On July 10, the Washington Supreme Court unanimously adopted a formal comment to Rule of Professional Conduct (RPC) 4.4 to provide guidance on the use of immigration status in civil matters. The comment became effective on September 1.
The comment notes, "Issues involving immigration status carry a significant danger of interfering with the proper functioning of the justice system."1 Immigrants participating in the civil justice system are vulnerable to efforts to take advantage of their actual or perceived immigration status. When immigrants fear that they, their family members or friends may be deported, their ability to bring meritorious claims is diminished.2 Using or threatening to use immigration status to intimidate, coerce or obstruct a participant in a civil matter undermines the justice system.3
To address this concern, the comment applies RPC 4.4(a) to the use of actual or perceived immigration status in a civil matter. Rule 4.4(a) states, "In representing a client, a lawyer shall not use means that have no substantial purpose other than to embarrass, delay, or burden a third person ...." The comment clarifies that RPC 4.4(a) prohibits "a lawyer's assertion or inquiry about a third person's immigration status when the lawyer's purpose is to intimidate, coerce, or obstruct that person from participating in a civil matter."4
It recognizes that immigration-related abuse can take place both through assertions (e.g., "I could call immigration.") and through inquiries (e.g., "Do you really want to expose your illegal status by testifying in this case?"). The comment also states that a lawyer may violate the rule by an implied assertion that is effectively the same as an express assertion.5
In addition to RPC 4.4(a), the comment references several other rules that may be relevant to intimidation, coercion or obstruction in connection with immigration status. For example, there is a reference to RPC 8.4(d), which prohibits conduct prejudicial to the administration of justice.6 A 2009 North Carolina State Bar Opinion relied on Rule 8.4(d) in finding that reporting a party to immigration authorities is unethical unless it is required by law.7
There is a further reference to RPC 8.4(h),8 which prohibits conduct prejudicial to the administration of justice that is directed toward other parties and witnesses, and that a reasonable person would interpret as manifesting prejudice or bias on the basis of race or national origin. Although there is no authority directly applying RPC 8.4(h) to immigration abuse, there are analogies arising from civil litigation.

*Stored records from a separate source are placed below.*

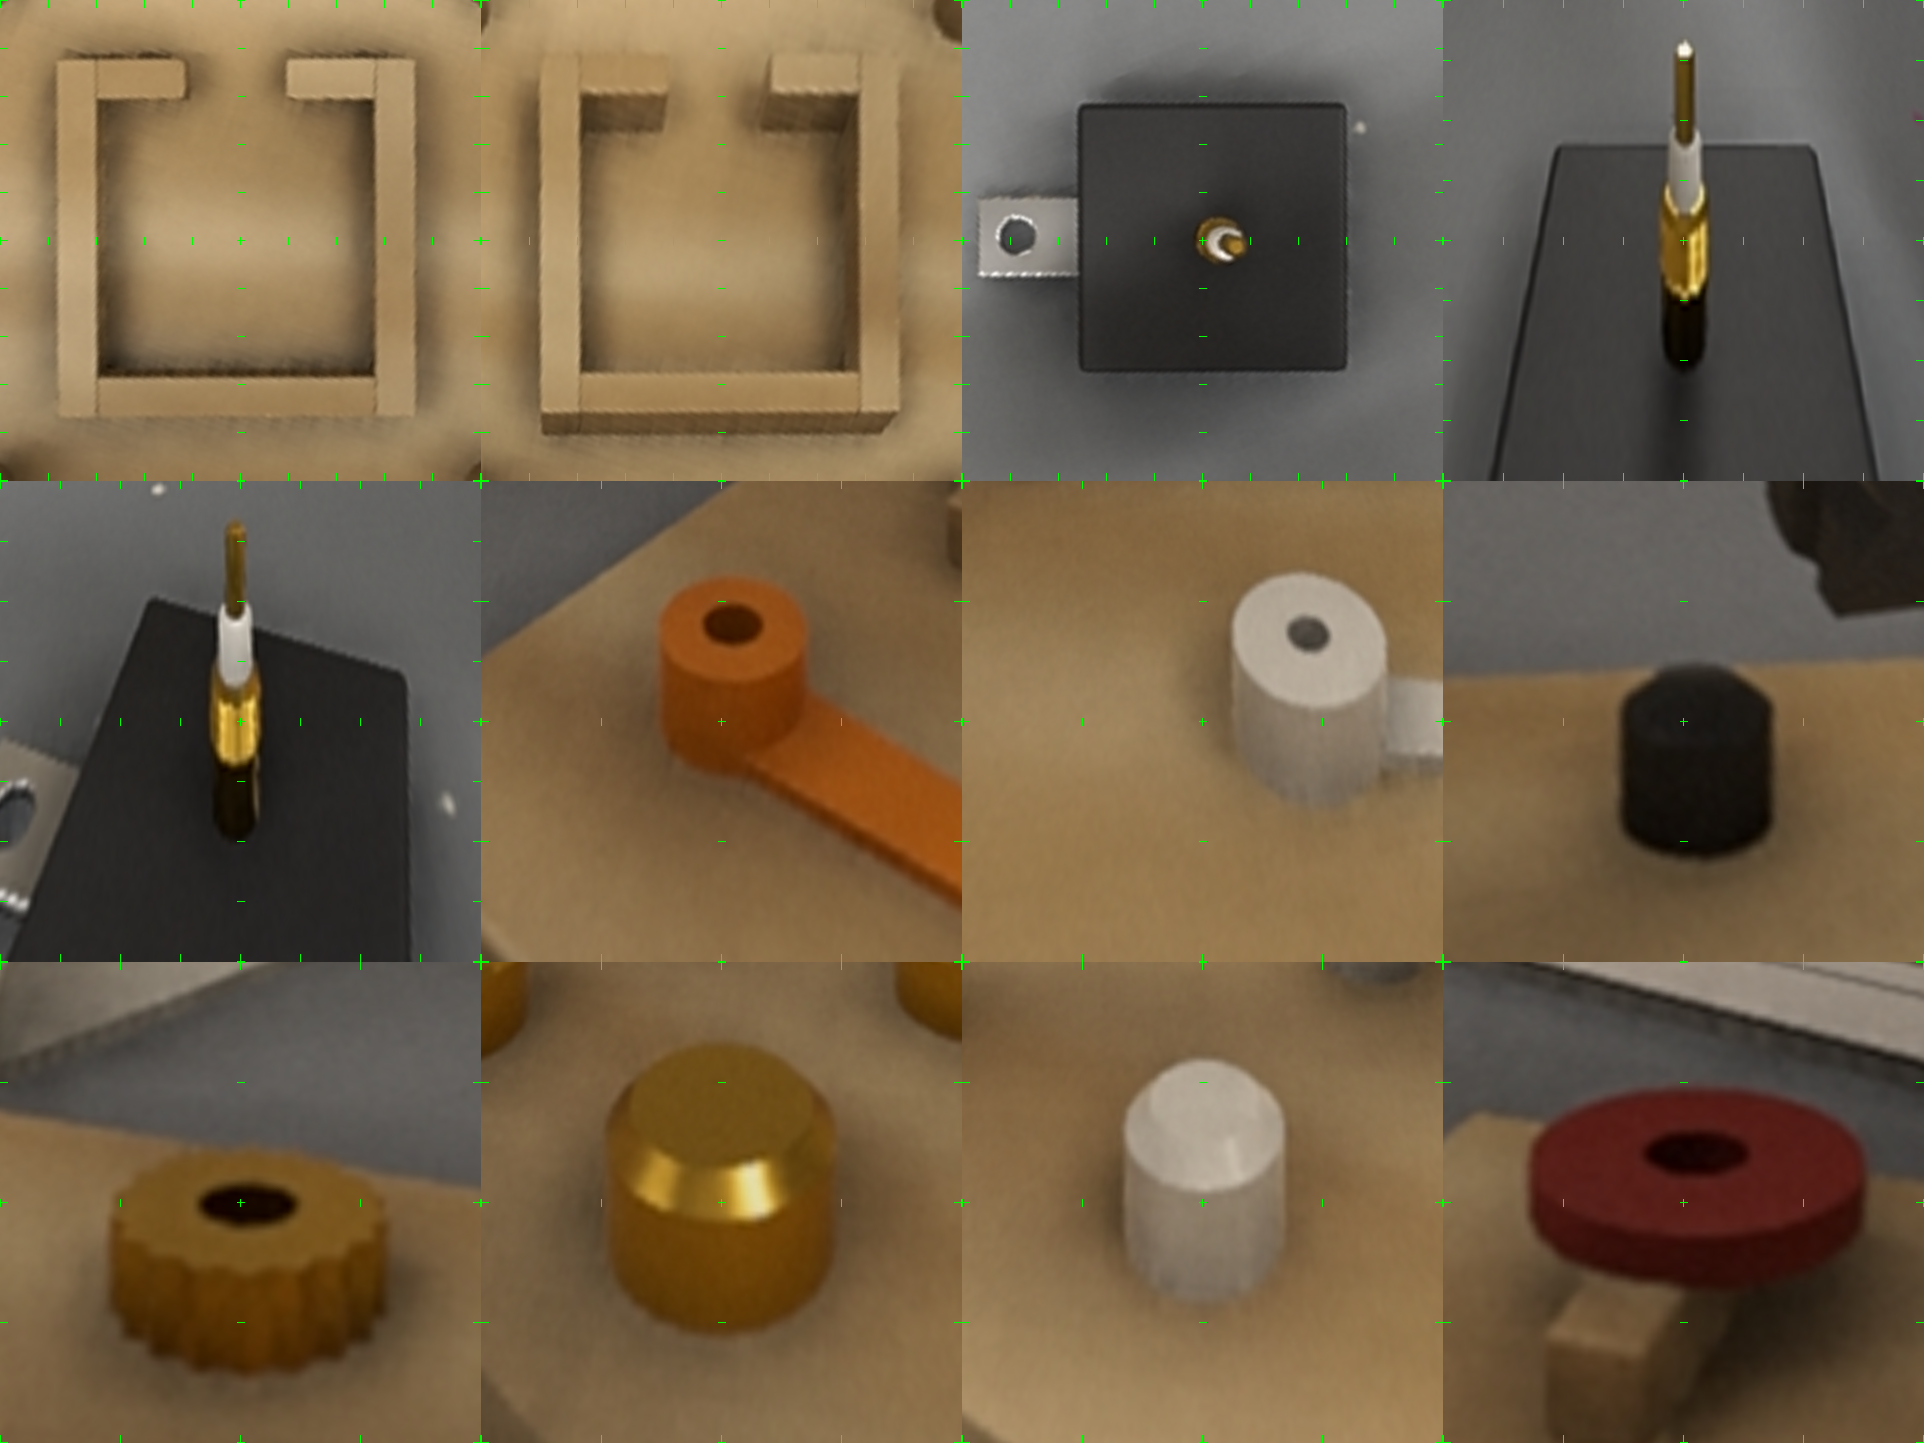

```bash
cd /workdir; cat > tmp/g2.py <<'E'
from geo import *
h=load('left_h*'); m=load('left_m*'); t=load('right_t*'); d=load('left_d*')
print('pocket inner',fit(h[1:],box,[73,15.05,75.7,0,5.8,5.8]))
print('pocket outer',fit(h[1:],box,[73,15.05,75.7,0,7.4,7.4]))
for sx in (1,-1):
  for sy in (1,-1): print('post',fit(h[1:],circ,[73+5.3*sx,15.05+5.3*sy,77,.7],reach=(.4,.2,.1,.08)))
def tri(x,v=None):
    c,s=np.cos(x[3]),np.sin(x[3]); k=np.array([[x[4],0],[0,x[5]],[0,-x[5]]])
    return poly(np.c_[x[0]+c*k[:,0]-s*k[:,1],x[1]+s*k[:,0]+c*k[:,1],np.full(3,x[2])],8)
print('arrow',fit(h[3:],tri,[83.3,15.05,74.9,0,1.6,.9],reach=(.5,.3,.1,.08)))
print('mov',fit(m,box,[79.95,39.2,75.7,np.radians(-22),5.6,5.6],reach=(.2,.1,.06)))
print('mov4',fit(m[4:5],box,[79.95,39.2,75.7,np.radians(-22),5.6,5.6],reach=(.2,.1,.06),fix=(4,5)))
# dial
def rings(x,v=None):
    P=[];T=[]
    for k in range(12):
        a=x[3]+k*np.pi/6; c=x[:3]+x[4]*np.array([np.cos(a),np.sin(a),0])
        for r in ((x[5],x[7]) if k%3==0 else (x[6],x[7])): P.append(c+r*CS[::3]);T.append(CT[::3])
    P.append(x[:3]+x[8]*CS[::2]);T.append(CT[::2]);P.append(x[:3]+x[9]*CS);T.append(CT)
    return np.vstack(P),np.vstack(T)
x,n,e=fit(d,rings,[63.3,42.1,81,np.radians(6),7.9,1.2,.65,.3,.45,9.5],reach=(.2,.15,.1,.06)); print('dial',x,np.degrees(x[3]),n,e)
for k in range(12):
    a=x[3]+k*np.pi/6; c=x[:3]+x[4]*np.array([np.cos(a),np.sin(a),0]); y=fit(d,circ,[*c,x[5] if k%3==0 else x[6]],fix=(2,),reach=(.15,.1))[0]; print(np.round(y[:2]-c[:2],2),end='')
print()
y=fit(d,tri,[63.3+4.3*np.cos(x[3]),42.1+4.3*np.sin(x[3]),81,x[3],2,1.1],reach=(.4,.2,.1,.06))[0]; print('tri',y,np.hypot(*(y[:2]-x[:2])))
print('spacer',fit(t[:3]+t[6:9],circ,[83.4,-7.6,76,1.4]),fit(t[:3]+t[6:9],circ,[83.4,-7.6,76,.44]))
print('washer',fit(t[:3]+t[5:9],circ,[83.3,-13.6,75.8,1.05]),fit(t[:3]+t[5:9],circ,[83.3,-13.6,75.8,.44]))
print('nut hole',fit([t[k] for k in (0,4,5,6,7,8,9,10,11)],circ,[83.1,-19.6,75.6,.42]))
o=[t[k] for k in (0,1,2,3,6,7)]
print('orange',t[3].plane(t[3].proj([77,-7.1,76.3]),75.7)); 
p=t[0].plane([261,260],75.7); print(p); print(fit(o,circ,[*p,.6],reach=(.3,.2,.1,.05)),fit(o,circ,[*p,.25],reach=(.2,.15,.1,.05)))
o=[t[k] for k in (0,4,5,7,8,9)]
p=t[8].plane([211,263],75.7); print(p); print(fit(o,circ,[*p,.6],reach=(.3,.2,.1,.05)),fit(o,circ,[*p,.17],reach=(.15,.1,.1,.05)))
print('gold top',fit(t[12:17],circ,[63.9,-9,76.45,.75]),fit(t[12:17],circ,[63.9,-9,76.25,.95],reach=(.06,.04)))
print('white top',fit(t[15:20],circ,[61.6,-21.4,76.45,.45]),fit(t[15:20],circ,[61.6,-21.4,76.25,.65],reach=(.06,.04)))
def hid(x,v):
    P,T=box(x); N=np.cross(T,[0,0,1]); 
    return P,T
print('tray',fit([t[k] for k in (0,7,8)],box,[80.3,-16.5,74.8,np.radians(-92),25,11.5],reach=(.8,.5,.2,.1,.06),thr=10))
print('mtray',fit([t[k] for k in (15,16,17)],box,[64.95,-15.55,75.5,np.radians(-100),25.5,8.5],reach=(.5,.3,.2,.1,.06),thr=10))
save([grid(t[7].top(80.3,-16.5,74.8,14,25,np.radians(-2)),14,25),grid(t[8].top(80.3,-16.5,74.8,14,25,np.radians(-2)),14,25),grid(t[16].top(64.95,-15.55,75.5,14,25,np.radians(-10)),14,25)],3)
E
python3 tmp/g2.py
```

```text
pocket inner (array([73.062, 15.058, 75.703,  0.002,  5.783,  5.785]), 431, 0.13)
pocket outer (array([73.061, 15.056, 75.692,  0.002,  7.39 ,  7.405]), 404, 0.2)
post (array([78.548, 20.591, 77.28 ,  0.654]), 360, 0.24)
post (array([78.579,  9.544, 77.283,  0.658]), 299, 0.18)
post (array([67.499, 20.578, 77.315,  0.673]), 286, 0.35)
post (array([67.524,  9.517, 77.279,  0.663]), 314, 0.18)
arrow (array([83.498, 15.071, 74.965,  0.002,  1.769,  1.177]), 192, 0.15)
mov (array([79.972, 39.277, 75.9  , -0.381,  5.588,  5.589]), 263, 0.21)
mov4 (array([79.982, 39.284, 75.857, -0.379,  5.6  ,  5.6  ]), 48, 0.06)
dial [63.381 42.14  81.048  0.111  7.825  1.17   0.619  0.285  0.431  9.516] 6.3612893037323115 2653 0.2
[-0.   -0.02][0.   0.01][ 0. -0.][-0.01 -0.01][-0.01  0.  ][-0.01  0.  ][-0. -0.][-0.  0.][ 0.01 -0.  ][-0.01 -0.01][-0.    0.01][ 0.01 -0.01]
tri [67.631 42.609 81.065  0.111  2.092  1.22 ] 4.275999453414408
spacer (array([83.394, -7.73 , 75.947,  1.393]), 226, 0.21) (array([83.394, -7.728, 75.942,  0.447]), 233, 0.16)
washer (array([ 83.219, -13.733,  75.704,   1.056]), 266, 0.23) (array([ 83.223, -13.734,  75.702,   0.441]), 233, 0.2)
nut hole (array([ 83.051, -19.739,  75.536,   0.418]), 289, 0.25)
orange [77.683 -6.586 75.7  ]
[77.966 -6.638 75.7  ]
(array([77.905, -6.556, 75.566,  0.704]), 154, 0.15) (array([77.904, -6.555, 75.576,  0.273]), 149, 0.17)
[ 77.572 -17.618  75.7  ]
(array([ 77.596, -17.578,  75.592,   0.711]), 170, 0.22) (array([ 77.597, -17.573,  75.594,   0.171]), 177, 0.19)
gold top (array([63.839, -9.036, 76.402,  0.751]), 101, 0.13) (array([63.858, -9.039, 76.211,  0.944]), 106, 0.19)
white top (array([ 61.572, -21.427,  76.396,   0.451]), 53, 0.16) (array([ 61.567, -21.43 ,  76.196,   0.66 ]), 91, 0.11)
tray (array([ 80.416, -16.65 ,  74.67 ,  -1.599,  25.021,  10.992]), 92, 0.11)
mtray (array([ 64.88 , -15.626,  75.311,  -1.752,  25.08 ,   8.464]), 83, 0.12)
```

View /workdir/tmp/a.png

In a case involving the admissibility of statements related to immigration status, the Texas Supreme Court condemned numerous disparaging references to a witness's status, concluding, "Such appeals to racial and ethnic prejudices ... cannot be tolerated because they undermine the very basis of our judicial process."9 Thus, references to immigration status may manifest prejudice based on national origin or race and undermine the administration of justice.
Finally, the new comment cites RPC 8.4(b), which prohibits criminal acts that reflect adversely on the lawyer's honesty, trustworthiness or fitness as a lawyer. Threatening to report a party or witness to immigration authorities may constitute the crime of extortion under RPC 8.4(b) if the lawyer's purpose is to knowingly deprive the opposing party of something of value and the elements of extortion are otherwise present.10 Extortionate threats are likely to adversely reflect on the trustworthiness or fitness of the lawyer making the threats.